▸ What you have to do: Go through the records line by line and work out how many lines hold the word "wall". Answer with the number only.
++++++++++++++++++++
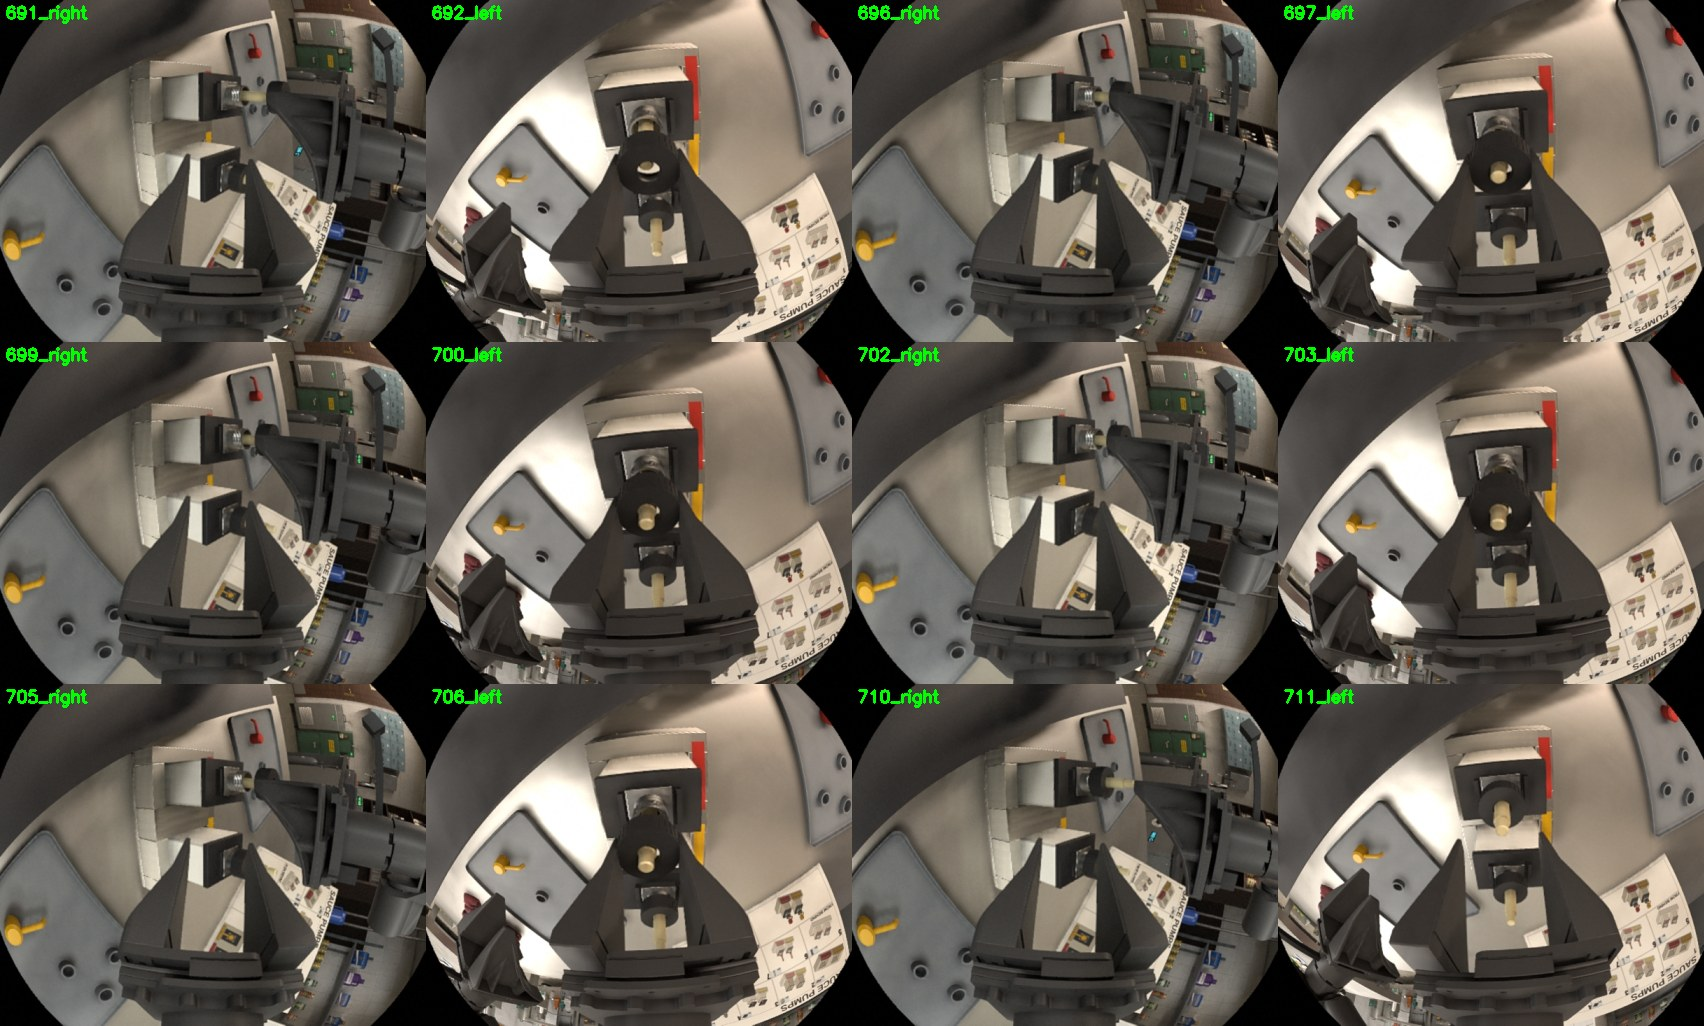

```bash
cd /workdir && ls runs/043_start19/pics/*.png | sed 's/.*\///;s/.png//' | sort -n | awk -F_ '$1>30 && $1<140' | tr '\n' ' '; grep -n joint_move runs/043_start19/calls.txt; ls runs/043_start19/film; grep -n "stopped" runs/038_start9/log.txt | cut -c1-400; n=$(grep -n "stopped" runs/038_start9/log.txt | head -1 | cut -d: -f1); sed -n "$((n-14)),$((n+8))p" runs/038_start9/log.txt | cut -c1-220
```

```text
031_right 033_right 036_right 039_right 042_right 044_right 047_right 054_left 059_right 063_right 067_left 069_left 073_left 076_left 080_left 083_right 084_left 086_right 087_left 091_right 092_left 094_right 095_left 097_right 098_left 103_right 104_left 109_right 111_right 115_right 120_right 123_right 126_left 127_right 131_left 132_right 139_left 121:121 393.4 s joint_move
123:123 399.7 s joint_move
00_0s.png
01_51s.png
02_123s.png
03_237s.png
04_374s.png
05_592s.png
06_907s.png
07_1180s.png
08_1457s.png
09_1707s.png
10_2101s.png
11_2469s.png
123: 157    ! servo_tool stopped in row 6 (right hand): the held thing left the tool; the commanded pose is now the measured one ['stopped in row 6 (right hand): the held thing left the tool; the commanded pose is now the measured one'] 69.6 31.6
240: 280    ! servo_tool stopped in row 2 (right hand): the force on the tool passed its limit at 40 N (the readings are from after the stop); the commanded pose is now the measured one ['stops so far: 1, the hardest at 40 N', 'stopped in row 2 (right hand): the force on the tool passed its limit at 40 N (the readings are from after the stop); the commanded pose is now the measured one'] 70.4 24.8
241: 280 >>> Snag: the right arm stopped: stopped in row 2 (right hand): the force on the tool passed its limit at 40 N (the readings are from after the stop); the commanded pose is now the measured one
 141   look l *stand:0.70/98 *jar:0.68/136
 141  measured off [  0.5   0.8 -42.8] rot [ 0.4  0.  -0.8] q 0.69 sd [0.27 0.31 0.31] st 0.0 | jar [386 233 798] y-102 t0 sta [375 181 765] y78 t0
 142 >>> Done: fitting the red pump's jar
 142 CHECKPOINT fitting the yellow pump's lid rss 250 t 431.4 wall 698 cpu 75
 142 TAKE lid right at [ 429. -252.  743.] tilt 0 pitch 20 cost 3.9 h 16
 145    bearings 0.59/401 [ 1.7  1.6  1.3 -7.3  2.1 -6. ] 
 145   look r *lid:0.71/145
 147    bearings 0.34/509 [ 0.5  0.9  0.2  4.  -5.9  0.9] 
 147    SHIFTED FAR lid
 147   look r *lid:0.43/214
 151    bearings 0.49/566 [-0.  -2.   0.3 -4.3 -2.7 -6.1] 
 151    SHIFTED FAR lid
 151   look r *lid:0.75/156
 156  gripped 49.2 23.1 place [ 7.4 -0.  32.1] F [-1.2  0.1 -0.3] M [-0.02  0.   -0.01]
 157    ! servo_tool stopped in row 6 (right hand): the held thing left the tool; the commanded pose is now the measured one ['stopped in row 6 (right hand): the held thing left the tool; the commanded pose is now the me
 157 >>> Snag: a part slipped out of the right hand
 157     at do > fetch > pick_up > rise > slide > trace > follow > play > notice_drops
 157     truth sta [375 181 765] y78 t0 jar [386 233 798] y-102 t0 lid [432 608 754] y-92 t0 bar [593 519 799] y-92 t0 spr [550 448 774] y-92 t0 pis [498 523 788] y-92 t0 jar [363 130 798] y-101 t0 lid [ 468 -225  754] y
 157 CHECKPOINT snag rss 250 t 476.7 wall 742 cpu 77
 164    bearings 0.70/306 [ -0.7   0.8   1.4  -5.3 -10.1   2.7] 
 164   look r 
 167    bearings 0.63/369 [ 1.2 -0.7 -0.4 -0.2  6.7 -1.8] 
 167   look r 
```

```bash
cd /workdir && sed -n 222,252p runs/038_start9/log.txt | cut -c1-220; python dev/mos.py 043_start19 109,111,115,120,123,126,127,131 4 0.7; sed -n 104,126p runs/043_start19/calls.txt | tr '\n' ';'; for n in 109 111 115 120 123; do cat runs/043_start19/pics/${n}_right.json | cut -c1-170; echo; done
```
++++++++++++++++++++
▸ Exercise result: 2